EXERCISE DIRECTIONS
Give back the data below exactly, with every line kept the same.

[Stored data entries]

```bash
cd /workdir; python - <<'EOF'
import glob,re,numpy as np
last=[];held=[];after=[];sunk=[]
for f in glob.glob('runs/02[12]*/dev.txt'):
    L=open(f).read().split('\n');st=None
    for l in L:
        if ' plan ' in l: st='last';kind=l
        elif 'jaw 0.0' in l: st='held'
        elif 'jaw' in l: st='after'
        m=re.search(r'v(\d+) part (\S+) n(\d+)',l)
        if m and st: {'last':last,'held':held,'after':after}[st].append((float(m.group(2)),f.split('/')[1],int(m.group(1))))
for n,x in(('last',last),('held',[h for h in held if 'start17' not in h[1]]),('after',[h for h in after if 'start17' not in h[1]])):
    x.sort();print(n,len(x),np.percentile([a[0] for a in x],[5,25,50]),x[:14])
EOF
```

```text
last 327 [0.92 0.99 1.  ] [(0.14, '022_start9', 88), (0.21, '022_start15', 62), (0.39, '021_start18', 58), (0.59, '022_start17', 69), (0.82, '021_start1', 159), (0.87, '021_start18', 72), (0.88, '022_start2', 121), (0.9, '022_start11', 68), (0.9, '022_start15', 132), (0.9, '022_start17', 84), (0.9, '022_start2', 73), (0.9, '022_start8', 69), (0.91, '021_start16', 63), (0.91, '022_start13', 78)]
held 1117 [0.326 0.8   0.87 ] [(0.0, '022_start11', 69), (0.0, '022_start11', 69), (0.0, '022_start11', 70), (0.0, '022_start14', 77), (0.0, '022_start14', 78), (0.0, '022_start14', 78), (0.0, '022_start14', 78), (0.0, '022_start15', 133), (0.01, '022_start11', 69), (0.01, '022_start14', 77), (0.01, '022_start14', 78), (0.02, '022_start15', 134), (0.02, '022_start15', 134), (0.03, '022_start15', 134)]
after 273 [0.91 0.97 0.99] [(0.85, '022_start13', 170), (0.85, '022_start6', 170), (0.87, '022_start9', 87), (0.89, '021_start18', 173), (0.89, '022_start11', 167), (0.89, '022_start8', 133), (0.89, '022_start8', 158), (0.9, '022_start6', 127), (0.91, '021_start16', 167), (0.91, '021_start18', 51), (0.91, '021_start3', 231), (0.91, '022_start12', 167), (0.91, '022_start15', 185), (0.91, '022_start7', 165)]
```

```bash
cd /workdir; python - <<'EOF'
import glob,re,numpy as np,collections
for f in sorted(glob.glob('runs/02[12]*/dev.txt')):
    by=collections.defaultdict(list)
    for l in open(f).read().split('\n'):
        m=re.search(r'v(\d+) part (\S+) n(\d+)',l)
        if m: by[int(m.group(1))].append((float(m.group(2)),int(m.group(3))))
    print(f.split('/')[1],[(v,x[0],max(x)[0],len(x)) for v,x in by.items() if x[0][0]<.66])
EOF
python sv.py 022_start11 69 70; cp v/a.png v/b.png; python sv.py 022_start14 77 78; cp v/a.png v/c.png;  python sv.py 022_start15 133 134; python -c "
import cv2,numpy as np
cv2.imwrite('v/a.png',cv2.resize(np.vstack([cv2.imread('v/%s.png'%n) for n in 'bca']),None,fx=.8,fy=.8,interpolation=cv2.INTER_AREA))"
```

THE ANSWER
```bash
cd /workdir; python - <<'EOF'
import glob,re,numpy as np
last=[];held=[];after=[];sunk=[]
for f in glob.glob('runs/02[12]*/dev.txt'):
    L=open(f).read().split('\n');st=None
    for l in L:
        if ' plan ' in l: st='last';kind=l
        elif 'jaw 0.0' in l: st='held'
        elif 'jaw' in l: st='after'
        m=re.search(r'v(\d+) part (\S+) n(\d+)',l)
        if m and st: {'last':last,'held':held,'after':after}[st].append((float(m.group(2)),f.split('/')[1],int(m.group(1))))
for n,x in(('last',last),('held',[h for h in held if 'start17' not in h[1]]),('after',[h for h in after if 'start17' not in h[1]])):
    x.sort();print(n,len(x),np.percentile([a[0] for a in x],[5,25,50]),x[:14])
EOF
```

```text
last 327 [0.92 0.99 1.  ] [(0.14, '022_start9', 88), (0.21, '022_start15', 62), (0.39, '021_start18', 58), (0.59, '022_start17', 69), (0.82, '021_start1', 159), (0.87, '021_start18', 72), (0.88, '022_start2', 121), (0.9, '022_start11', 68), (0.9, '022_start15', 132), (0.9, '022_start17', 84), (0.9, '022_start2', 73), (0.9, '022_start8', 69), (0.91, '021_start16', 63), (0.91, '022_start13', 78)]
held 1117 [0.326 0.8   0.87 ] [(0.0, '022_start11', 69), (0.0, '022_start11', 69), (0.0, '022_start11', 70), (0.0, '022_start14', 77), (0.0, '022_start14', 78), (0.0, '022_start14', 78), (0.0, '022_start14', 78), (0.0, '022_start15', 133), (0.01, '022_start11', 69), (0.01, '022_start14', 77), (0.01, '022_start14', 78), (0.02, '022_start15', 134), (0.02, '022_start15', 134), (0.03, '022_start15', 134)]
after 273 [0.91 0.97 0.99] [(0.85, '022_start13', 170), (0.85, '022_start6', 170), (0.87, '022_start9', 87), (0.89, '021_start18', 173), (0.89, '022_start11', 167), (0.89, '022_start8', 133), (0.89, '022_start8', 158), (0.9, '022_start6', 127), (0.91, '021_start16', 167), (0.91, '021_start18', 51), (0.91, '021_start3', 231), (0.91, '022_start12', 167), (0.91, '022_start15', 185), (0.91, '022_start7', 165)]
```

```bash
cd /workdir; python - <<'EOF'
import glob,re,numpy as np,collections
for f in sorted(glob.glob('runs/02[12]*/dev.txt')):
    by=collections.defaultdict(list)
    for l in open(f).read().split('\n'):
        m=re.search(r'v(\d+) part (\S+) n(\d+)',l)
        if m: by[int(m.group(1))].append((float(m.group(2)),int(m.group(3))))
    print(f.split('/')[1],[(v,x[0],max(x)[0],len(x)) for v,x in by.items() if x[0][0]<.66])
EOF
python sv.py 022_start11 69 70; cp v/a.png v/b.png; python sv.py 022_start14 77 78; cp v/a.png v/c.png;  python sv.py 022_start15 133 134; python -c "
import cv2,numpy as np
cv2.imwrite('v/a.png',cv2.resize(np.vstack([cv2.imread('v/%s.png'%n) for n in 'bca']),None,fx=.8,fy=.8,interpolation=cv2.INTER_AREA))"
```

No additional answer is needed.